The implementation results of the SDRE observer protection algorithm prove the usefulness of this study in terms of practical applications. The proposed schemes are applicable and more feasible, efficient, fast, and accurate than those of the differential algorithm. Consequently, the proposed approach can also be implemented in real-scale different dc islanded configurations.

6. Discussion

The protection system used in this paper is a master–slave database type. Therefore, it requires high-speed communication and synchronization [13,14,15]. Every parameter is constantly tracked and measured by slave controllers. The measured values are sent to the master controller, which is the main processor of the protection system.

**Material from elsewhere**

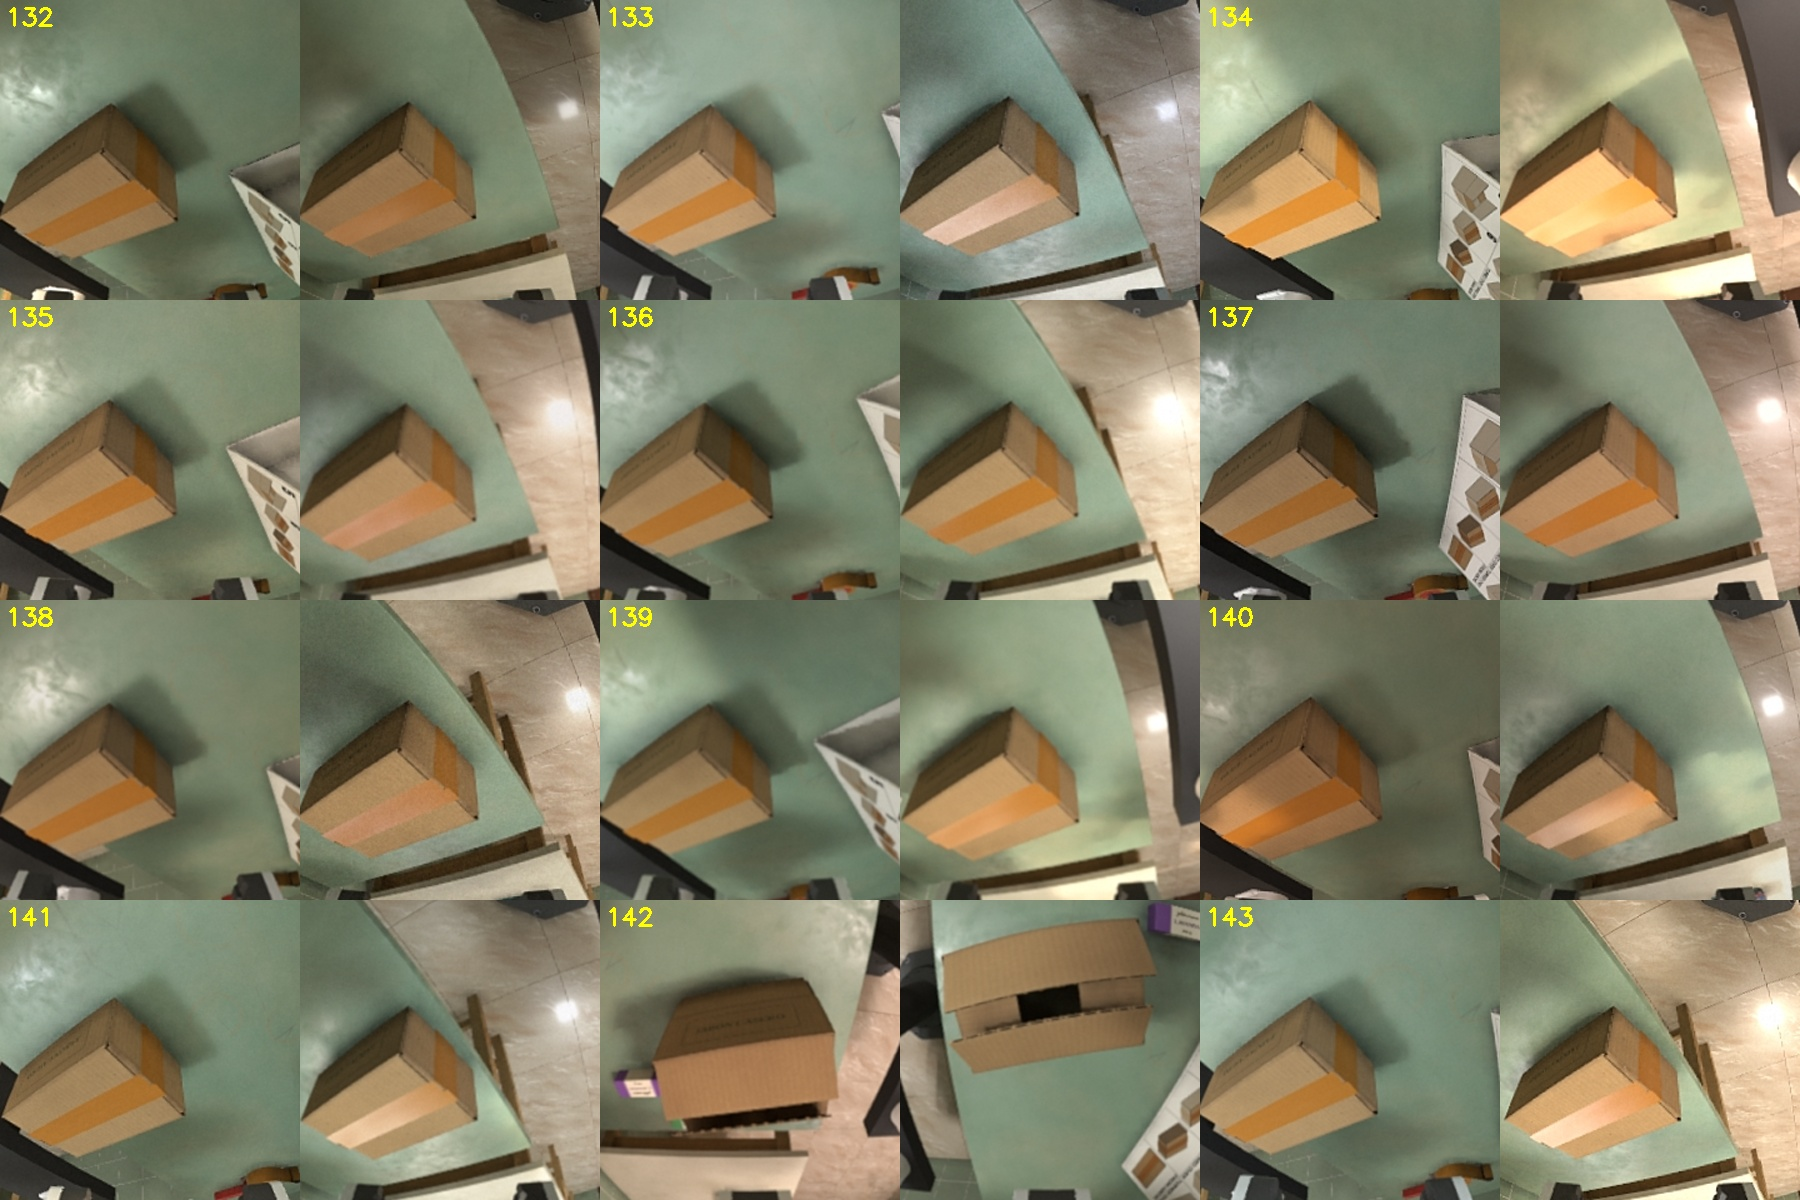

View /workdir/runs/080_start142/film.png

So, first, the master controller processes the data, and, if a fault occurs, the slave controller will isolate the faulted segment by means of the IGBTs. By comparison of the simulation and experiment, it can be concluded that there is a reasonable difference between fault detection time in the simulation and experimental implementation. Fault detection time based on the proposed SDRE in the simulation section is 30 ms and 96 ms for experimental implementation based on the proposed SDRE method. Almost 66 ms difference in fault detection between the simulation and experimental implementation is noted due to the ACS 712-30 and ADS1115 sampling frequency and computation time in the microcontroller.

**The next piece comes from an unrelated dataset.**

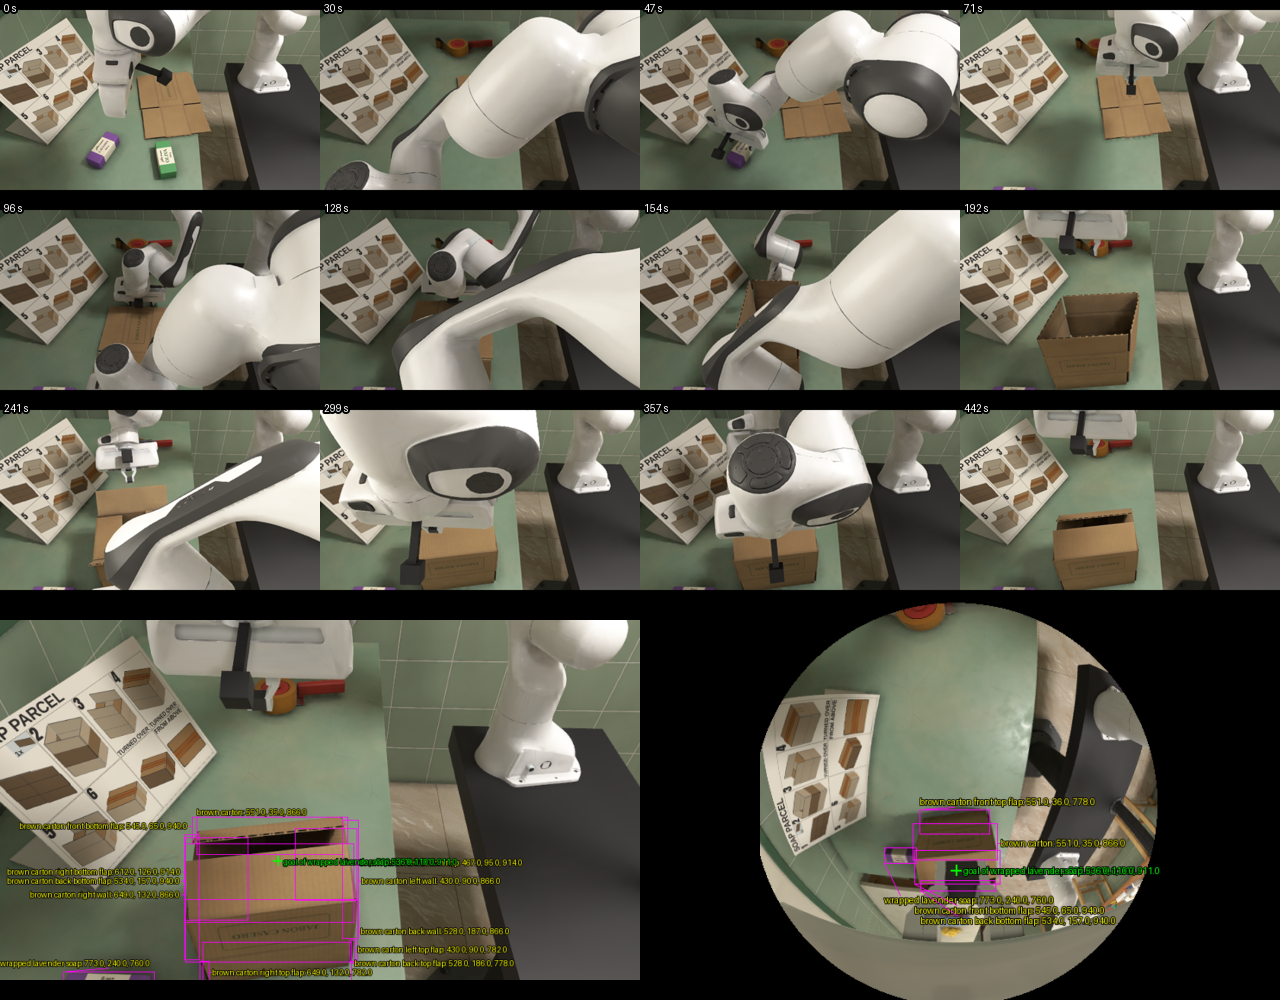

In this work, the PV module can have a level of uncertainty. The proposed model is based on state variables and the uncertainty in PV will lead to changes in the state variables, such as Δx₂ and Δx₃ which is considered in the proposed method (Equation (9)). As a result, with the occurrence of uncertainty, the values of the state variables (Δx₂ and Δx₃) will be changed and updated, and as a result, the proposed SDRE method can have the appropriate control and protection performance in this state. So, one of the merits of the proposed method is robustness against uncertainty.

7. Conclusions

In this paper, an integrated control and protection system based on an SDRE controller-observer, applied to islanded dc microgrids is presented. The proposed protection approach is conceived so that the actual output of the system, with its rated output, calculated by a nonlinear observer, is compared, and if there is a difference in these two non-zero residual currents then this can lead to fault detection in the quickest time possible. The proposed method is fast and cost-effective. Simulation and experimental results have shown that the proposed method was able to detect a fault and maintain the performance of dc microgrids against external disturbances in an acceptable manner. An SDRE controller was used to control the output voltage of the microgrid. Thanks to the implementation of the SDRE observer protection algorithm, these schemes are applicable and becoming more feasible, efficient, fast, and accurate compared to those of the differential algorithm. The proposed approach can be also implemented in different dc islanded configurations.